Currently, Lewis, in addition to chairing the Traffic and Parking Board, is vice president of the West End Business Association. He said a goal of his if elected to Council is to focus on details, like where the loading zone is for a particular development, and work closer with civic associations.
“It matters where the dumpster goes, where the stop sign goes, where the curb cuts go,” he said. “Those details are details and I realize that they’re boring, but they have a huge impact and huge unintended consequences that impact the broader community and our broader goals.”
Lewis also said he is focused on not just affordable housing, but affordable homeownership.
“That gets people out of the rent trap [and] gets people building generational wealth, especially disadvantaged and families of color,” Lewis said. “It gets people to put down roots. … I’m appreciative of this Council’s effort to expand, but we can twist arms hell of a lot harder than we’re twisting right now.”
Lewis said he was interested in adding more bikeshares in the West End and accessible bus stops.
“We need more benches, shelters, we need all of these things, especially because we’ve made DASH free,” he said. “If we want people to use it, it needs to then be accessible for people.”
He expressed frustration, however, with the proposed Duke Street in Motion project, which if passed in its present form would reduce the amount of bus stops in the city with the stated goal of making the street less congested and safer, according to the city’s page on the project.

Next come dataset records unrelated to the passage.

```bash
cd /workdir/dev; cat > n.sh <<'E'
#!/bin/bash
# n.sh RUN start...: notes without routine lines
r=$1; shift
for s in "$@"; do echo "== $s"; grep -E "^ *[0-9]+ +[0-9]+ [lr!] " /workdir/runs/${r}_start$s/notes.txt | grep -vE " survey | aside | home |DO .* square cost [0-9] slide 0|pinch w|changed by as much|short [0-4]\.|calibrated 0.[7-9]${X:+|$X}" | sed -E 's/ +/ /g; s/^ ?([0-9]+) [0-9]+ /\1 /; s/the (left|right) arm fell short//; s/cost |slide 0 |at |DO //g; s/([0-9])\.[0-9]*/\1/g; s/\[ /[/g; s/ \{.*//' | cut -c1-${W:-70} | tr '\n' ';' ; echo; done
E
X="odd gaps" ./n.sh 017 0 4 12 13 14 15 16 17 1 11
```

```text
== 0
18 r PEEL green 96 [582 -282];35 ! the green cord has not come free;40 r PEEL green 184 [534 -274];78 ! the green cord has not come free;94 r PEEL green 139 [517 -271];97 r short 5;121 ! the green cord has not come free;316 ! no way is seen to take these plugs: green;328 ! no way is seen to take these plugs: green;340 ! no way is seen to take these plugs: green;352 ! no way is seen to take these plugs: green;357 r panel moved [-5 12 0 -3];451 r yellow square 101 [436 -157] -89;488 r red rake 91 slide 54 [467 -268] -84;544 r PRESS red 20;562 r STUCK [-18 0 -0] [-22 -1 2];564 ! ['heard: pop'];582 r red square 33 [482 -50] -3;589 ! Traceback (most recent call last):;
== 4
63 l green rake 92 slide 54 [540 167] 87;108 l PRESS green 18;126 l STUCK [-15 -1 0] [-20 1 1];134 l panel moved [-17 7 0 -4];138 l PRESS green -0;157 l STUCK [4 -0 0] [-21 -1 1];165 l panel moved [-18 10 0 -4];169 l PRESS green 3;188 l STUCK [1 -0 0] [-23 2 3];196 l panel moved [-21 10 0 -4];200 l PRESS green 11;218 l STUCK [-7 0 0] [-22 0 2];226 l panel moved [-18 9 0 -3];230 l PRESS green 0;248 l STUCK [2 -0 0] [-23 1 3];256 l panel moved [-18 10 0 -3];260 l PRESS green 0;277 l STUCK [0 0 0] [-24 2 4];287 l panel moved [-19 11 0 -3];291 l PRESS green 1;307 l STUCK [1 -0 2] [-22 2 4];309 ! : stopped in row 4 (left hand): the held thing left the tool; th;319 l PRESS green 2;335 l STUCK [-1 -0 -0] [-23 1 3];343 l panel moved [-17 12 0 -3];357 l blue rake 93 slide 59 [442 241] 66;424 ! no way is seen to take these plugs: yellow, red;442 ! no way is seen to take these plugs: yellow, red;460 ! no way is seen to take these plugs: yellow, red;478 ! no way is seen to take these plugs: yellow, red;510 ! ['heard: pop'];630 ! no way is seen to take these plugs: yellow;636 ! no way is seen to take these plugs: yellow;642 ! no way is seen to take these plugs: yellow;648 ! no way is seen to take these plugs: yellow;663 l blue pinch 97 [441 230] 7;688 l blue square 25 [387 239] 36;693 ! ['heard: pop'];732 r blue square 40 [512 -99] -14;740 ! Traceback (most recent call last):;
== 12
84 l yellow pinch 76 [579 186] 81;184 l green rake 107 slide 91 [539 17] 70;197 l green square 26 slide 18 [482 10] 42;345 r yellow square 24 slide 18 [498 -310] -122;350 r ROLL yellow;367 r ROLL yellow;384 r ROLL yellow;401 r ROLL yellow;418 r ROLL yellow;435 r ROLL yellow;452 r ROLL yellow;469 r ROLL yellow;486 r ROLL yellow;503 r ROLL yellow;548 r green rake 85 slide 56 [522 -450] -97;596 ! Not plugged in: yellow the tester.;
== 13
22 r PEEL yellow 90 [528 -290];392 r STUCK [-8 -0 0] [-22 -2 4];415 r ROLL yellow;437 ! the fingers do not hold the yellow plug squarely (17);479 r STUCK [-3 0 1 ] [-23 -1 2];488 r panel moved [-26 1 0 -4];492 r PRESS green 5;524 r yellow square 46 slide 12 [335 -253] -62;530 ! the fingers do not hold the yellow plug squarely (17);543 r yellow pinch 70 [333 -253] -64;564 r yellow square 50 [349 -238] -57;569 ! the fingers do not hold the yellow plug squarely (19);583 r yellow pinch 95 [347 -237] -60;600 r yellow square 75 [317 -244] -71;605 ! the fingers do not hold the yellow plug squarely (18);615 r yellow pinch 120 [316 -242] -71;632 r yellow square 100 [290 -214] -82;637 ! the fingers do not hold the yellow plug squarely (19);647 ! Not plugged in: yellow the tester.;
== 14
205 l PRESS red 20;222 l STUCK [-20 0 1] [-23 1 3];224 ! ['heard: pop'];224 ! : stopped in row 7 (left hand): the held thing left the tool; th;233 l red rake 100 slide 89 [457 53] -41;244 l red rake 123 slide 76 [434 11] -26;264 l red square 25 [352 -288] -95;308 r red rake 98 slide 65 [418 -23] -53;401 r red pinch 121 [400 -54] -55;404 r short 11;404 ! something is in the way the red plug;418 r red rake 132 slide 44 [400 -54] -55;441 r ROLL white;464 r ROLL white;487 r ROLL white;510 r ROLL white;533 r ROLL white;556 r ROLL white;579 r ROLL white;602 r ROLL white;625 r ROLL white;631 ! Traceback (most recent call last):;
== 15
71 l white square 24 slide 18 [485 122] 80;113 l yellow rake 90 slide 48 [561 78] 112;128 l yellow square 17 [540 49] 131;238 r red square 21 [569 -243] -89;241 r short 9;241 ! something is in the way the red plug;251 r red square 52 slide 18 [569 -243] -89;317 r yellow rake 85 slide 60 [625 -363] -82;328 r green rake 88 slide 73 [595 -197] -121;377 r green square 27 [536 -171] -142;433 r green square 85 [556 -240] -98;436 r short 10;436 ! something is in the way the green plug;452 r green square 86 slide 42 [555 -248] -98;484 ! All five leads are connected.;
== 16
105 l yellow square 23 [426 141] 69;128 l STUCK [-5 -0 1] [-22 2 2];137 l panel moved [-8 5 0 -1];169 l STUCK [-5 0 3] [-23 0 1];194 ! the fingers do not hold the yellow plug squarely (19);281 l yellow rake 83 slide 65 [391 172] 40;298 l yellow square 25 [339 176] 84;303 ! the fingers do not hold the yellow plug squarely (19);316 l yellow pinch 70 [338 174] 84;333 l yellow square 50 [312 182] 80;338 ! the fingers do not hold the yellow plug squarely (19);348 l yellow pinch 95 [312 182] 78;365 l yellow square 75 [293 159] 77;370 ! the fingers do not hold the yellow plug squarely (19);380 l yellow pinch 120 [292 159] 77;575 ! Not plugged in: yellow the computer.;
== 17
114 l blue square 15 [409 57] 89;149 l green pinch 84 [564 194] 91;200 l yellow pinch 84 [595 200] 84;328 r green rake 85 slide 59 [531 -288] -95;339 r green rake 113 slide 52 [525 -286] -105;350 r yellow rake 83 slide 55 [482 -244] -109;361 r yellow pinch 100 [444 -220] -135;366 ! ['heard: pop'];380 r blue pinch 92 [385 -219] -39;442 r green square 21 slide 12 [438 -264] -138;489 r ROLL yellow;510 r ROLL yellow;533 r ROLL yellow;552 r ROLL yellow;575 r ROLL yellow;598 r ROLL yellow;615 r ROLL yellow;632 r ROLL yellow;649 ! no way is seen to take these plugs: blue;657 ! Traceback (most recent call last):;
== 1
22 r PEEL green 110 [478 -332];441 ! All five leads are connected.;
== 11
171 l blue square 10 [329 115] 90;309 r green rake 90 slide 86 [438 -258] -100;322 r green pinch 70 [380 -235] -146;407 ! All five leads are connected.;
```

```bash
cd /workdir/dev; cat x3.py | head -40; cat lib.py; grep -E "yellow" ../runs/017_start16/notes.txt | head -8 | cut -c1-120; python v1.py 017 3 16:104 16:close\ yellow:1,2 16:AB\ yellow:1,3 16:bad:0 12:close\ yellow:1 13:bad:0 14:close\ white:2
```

“So we’re going to spend all this money to make an accessible system that’s going to be much more reliable, but it’s going to be harder to use, because instead of walking an eighth of a mile to a bus stop you might be walking a half mile?” Lewis said. “If we’re going to spend millions of dollars on this project, why are we making it less accessible?”
And Lewis said if the arena proposal was on his desk as it stood on March 8, when he issued a statement, he would’ve voted “no.”
“There was no real traffic transportation plan. There was no long-term commitment from Richmond for the transportation funding that was needed to make something like that work,” he said. “I wish that there had been an opportunity for a better deal for us to have considered: greater representation on the stadium authority, less funding from taxpayers and more funding from the billionaire. But it was very obvious that no one was interested in anything that wasn’t what was put on the table.”
As for the commercial tax base, Lewis wants to hit the ground running and turn the numbers right side up.
“We’re upside down on the numbers [and] we’ve been upside down for a long time,” he admitted. “There’s a lot of people who’ve been on Council for more than a decade: What have they done as those numbers have continued to separate?”
Lewis said instead of working on the problem of taxes, the city spends a lot of time talking about the problem and pushing the issue of commercial development onto the Alexandria Economic Development Partnership and Visit Alexandria.
“It’s a great city; it’s a great place to live. We’re going in the right direction,” Lewis said. “But I think we just … need to have somebody who’s keeping an eye out for details.”